Updated

The Senate race in Massachusetts is deadlocked heading into the final weeks – again challenging the assumption that a little-known Republican cannot win national office in such a heavily Democratic state.

Yet most polls show first-time Republican candidate and former Navy SEAL Gabriel Gomez within several percentage points of Democratic Rep. Edward Markey -- in the special election that sends voters to the polls on June 25.

Political strategists gave Republicans little chance of winning when former GOP Sen. Scott Brown decided not to run -- considering he had just lost his own reelection bid for the state’s other Senate seat. And the state GOP party was left with a field of lesser-known candidates.
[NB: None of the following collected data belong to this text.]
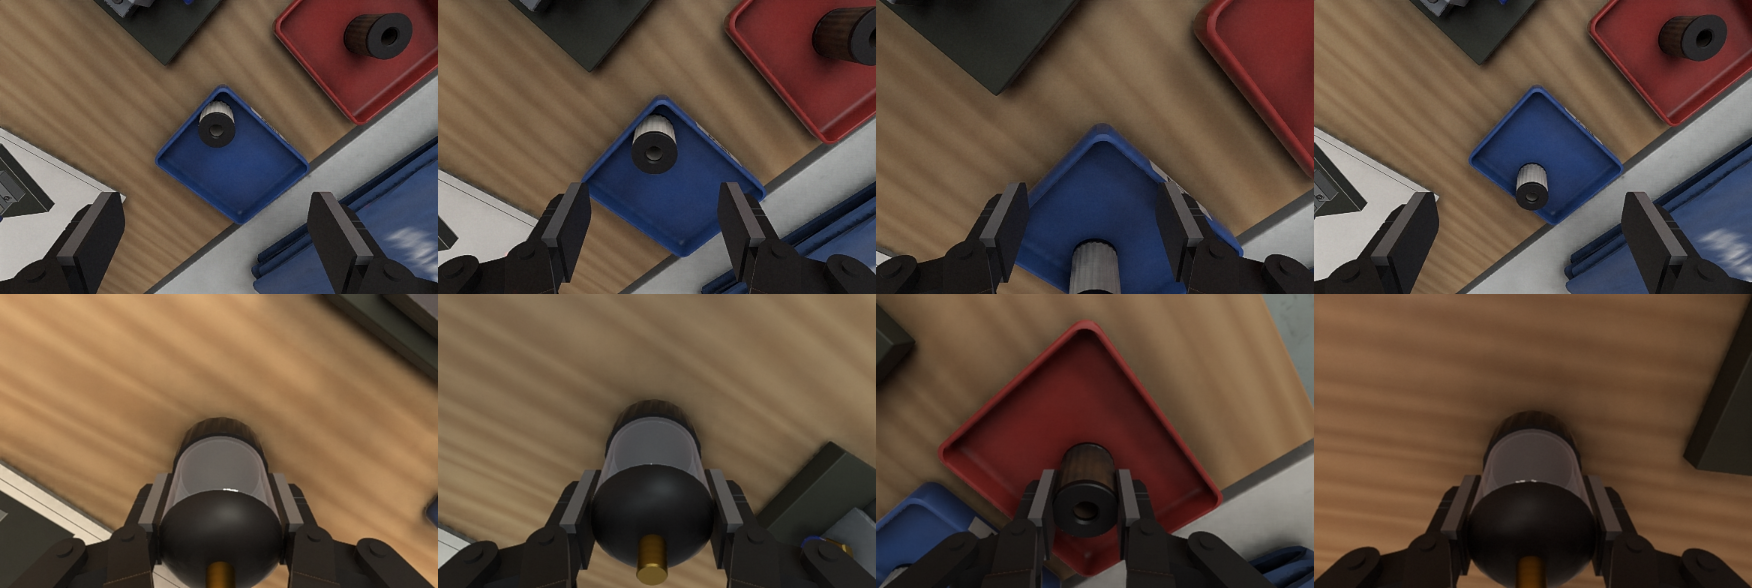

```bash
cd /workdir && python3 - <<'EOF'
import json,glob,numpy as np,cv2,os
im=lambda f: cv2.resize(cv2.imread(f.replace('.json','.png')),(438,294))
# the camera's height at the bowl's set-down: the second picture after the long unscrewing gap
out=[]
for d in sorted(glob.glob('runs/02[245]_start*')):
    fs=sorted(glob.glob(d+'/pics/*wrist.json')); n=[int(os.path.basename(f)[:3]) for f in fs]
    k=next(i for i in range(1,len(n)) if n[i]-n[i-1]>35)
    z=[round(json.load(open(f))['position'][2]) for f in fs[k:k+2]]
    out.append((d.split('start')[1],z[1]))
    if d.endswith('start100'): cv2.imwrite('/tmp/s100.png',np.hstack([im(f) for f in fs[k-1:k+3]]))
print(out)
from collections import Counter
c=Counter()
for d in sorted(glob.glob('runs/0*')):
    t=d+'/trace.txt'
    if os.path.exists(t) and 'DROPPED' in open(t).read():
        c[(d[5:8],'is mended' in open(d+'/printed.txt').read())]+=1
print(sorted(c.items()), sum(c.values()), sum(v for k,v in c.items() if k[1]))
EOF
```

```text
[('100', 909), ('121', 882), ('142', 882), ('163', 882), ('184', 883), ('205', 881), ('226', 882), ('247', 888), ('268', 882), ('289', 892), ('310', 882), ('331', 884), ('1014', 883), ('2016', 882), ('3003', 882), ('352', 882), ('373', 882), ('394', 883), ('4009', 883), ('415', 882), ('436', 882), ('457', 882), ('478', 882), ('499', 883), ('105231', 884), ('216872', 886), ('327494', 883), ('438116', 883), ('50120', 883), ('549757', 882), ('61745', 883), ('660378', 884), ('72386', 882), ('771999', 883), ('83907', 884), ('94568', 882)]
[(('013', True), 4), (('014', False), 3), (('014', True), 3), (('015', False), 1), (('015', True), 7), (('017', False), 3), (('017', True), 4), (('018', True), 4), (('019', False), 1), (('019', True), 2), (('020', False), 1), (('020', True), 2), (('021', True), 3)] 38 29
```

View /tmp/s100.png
However, Gomez, the former Navy SEAL, emerged successful from the primary and has continued to build name recognition beyond Boston where he works as a private equity investor.

Gomez press secretary Will Ritter said Wednesday that his candidate gained popularity and strengthened his poll numbers by relentless campaigning -- including 50 events since the April 30 primary.

“I know it sounds cliché, but the more Gabriel Gomez talks, the more people like him,” Ritter said. “He wakes up at 5 a.m. and wants to campaign.”

State Democrats privately acknowledged that this spring’s Boston Marathon, in which two terrorist bombs killed three and injured hundreds of others, was a tragic yet expected twist of political fate for Gomez.

Having crossed the finish line within minutes of the explosions, he emerged as a frequent TV eyewitness while the other candidates in both party primaries shut down their campaigns.

“What kind of evil people would do such a cowardly thing,” Gomez said on Fox TV. “We need to hold these people accountable.”

Gomez and Markey are vying for the seat left open by Democratic Sen. John Kerry who in January was appointed Secretary of State.

Markey, who entered the race as the presumptive frontrunner, has relied on campaign experience gleaned from 20 terms in Congress to try to win the race, while his campaign doesn’t over-react to poll numbers.

“Ed Markey has distinguished himself. And we’re in the driver’s seat,” said Markey spokesman Andrew Zucker. “Gabrielle Gomez is not for the middle class.”

In March, the 66-year-old Markey began blasting a Transportation Safety Administration plan to allow small knives in airplane cabins, a plan that the agency has since cancelled.

And he has called upon President Obama for some outside help, bringing the president this week to Massachusetts, where Obama defeated Republican presidential nominee Mitt Romney by 23 percentage points in his successful 2012 reelection effort.

“If you are making sure that people know Ed Markey's remarkable record in Congress, then I guarantee you he will be the next United States senator from Massachusetts,” Obama told a crowd Wednesday in Roxbury, Mass.

The candidates laced into each other Tuesday in their second debate -- with Markey portraying Gomez as somebody ready to give tax breaks to the wealthy, and as unsupportive of women’s rights, while Gomez tried to convince the crowd that Markey is responsible of much of America’s financial problems.

“You are Washington, D.C.,” the 47-year-old Gomez said. “And you own the national debt, sir.”

A Gomez victory would not be unprecedented.

In 2010, Brown was a little known state senator who won a special election race for the long-held Democratic senate seat of Sen. Ted Kennedy.

An averaging of polls by the website RealClearPolitics now has Markey leading by 9 percentage points.

Democratic strategist Ben Tulchin argues that Markey leads in almost every poll, including one by 11 points, and the poll in which Gomez trails by just 1 percentage point was done by a Republican-leaning firm.

Still, he recognizes the challenges, including the likelihood of a low voter turnout in a special election, particularly this time when people are otherwise occupied in the summer.

“When you have a lower turnout special, Democrats lose their edge quite a bit,” said Tulchin, founder of San Francisco-based Tulchin Research. “And while Massachusetts might be considered a heavily Democratic state, it has a lot of older, white, blue-color workers. It’s never as easy as it looks.”